Derzeit noch gar nichts - und das finden die Experten dann doch etwas enttäuschend. Man kann zwar hören, wenn die Nerven im Gehirn des Schweins Gertrud feuern. Aber die entscheidende Hürde ist die Auswertung der Signale aus dem Gehirn: Wie lassen sich die Spikes, die Nervenimpulse sinnvoll interpretieren? Dazu hat Elon Musk bisher nichts gesagt und da sind andere schon deutlich weiter. Der Hirnforscher Prof. Pascal Fries aus Frankfurt am Main ist überzeugt: Systeme wie Neuralink haben in Zukunft viel Potenzial, um Menschen zu helfen, die nach einem Unfall oder einem Schlaganfall gelähmt sind. Auf diesem Feld will Neuralink auch bald eine erste klinische Studie starten, die auch von der amerikanischen Behörde FDA schon genehmigt wurde. Dabei wird es aber wohl erstmal um die Sicherheit des operativen Eingriffs gehen. Perspektivisch sollen dann die Hirnsignale genutzt werden, um etwa einen Rollstuhl zu steuern. Dazu braucht man noch keine Gedanken zu lesen, da geht es um grobe Informationen: Will der Patient nach rechts oder links? Aber Elon Musk möchte auch deutlich komplexere Krankheiten des Gehirns angehen. Er sagte: "Nerven sind wie elektronische Schaltungen. Man braucht Elektronik, um ein elektronisches Problem zu lösen." Das ist die Perspektive des Ingenieurs.
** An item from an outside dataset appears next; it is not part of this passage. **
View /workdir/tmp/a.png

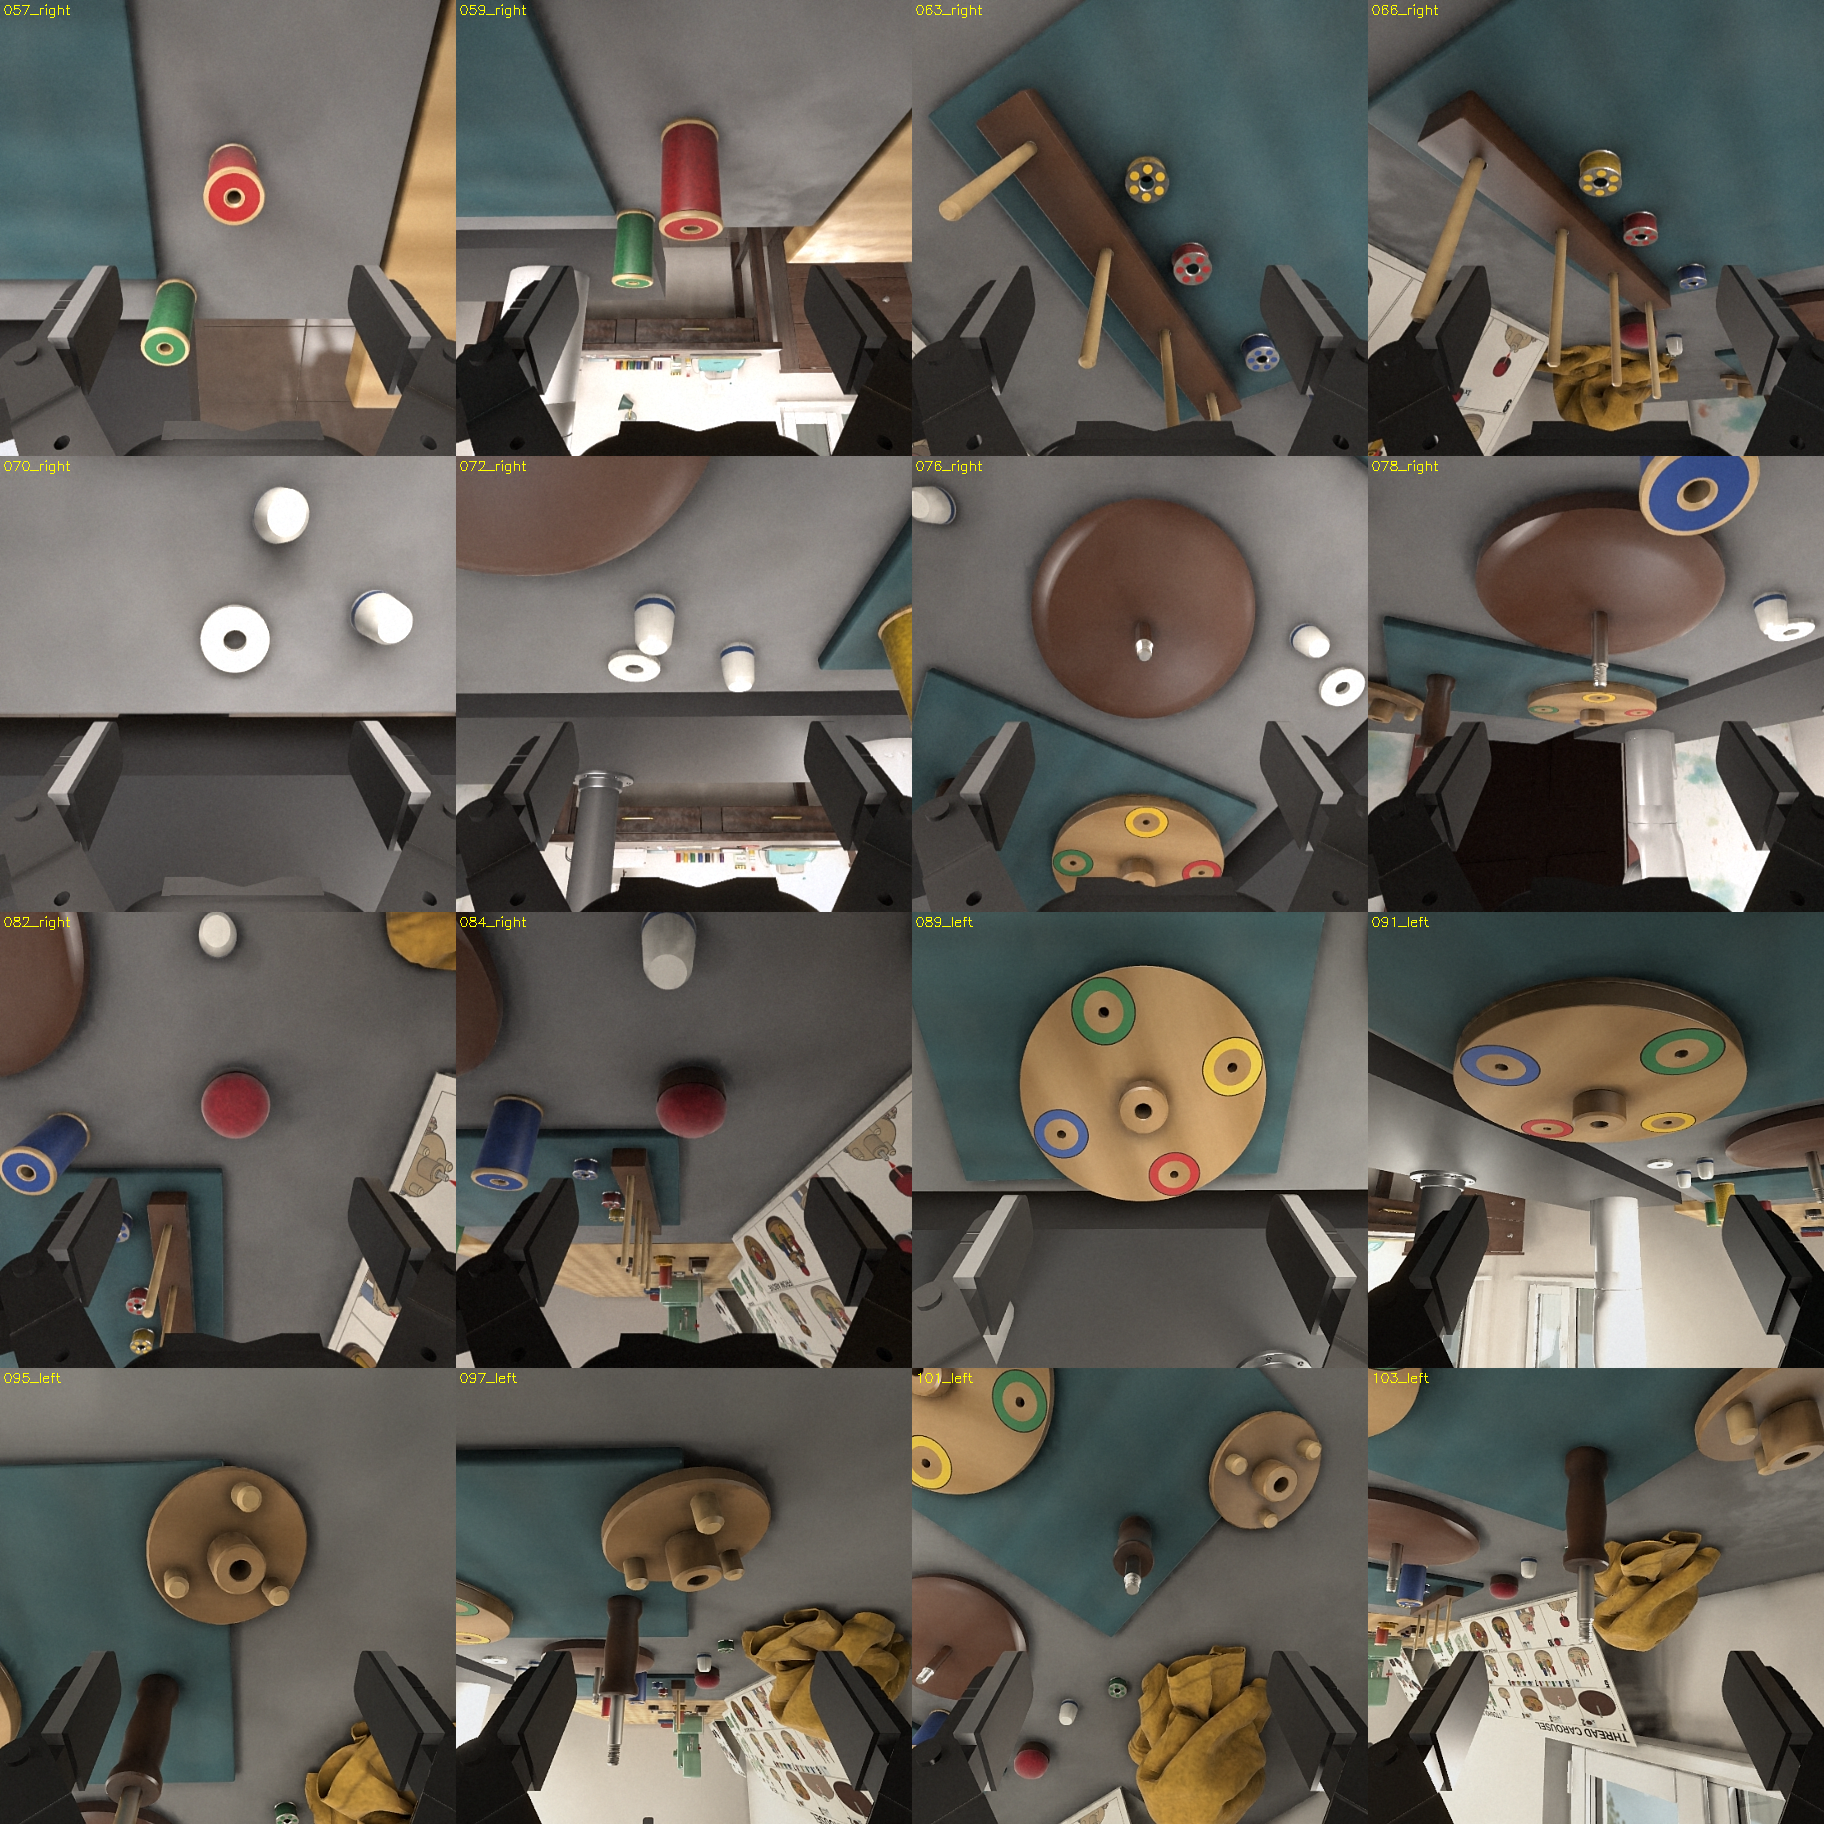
Allerdings hatten die Experten hier doch den Eindruck, dass die biologische Realität des Gehirns deutlich komplexer ist, als Elon Musk sich das vorstellt. Und die Vorstellung per Neuralink künftig das Gedächtnis herunterzuladen oder auch nur einen Text zu diktieren, hielten sie eher für Science Fiction. Zumal es sich hier ja um einen Eingriff ins Gehirn handelt, der immer auch Gefahren birgt. Also sicher nichts, was Konsumenten einfach mal so zum Spaß machen sollten.

Also viel Lärm um nichts?

Nein, dieses Urteil wäre zu scharf. Neuralink zeigt, was möglich ist, wenn man viel Geld und kluge Menschen auf ein konkretes Ziel ansetzt. Mittelfristig könnte sich diese Technologie zu einem sehr nützlichen Werkzeug entwickeln. Wofür man dieses Werkzeug dann einsetzt, steht auf einem anderen Blatt - und da braucht es dann eben auch ein tiefes Verständnis des Gehirns. Prof. Alireza Gharabaghi vom Universitätsklinikum Tübingen meinte, dass wir jetzt überlegen müssen: Was sind denn wichtige Ziele? Welche Krankheitsbilder sollen angegangen werden? Und was wollen wir dann auch investieren? Es wäre jedenfalls wichtig, dass auch in Europa hier weiter auf hohem Niveau geforscht wird, und da könnte die Konkurrenz aus den USA vielleicht sogar hilfreich sein. Denn nur wenn wir in Europa die Technologie aktiv mitgestalten, können auch europäische Vorstellungen zum Beispiel zum Schutz von Gehirndaten umgesetzt werden. Momentan sind diese Daten nur einzelne Nervenimpulse und erlauben noch keine tieferen Einblicke in die Persönlichkeit. Aber das könnte sich künftig durchaus ändern - und darauf sollte man vorbereitet sein.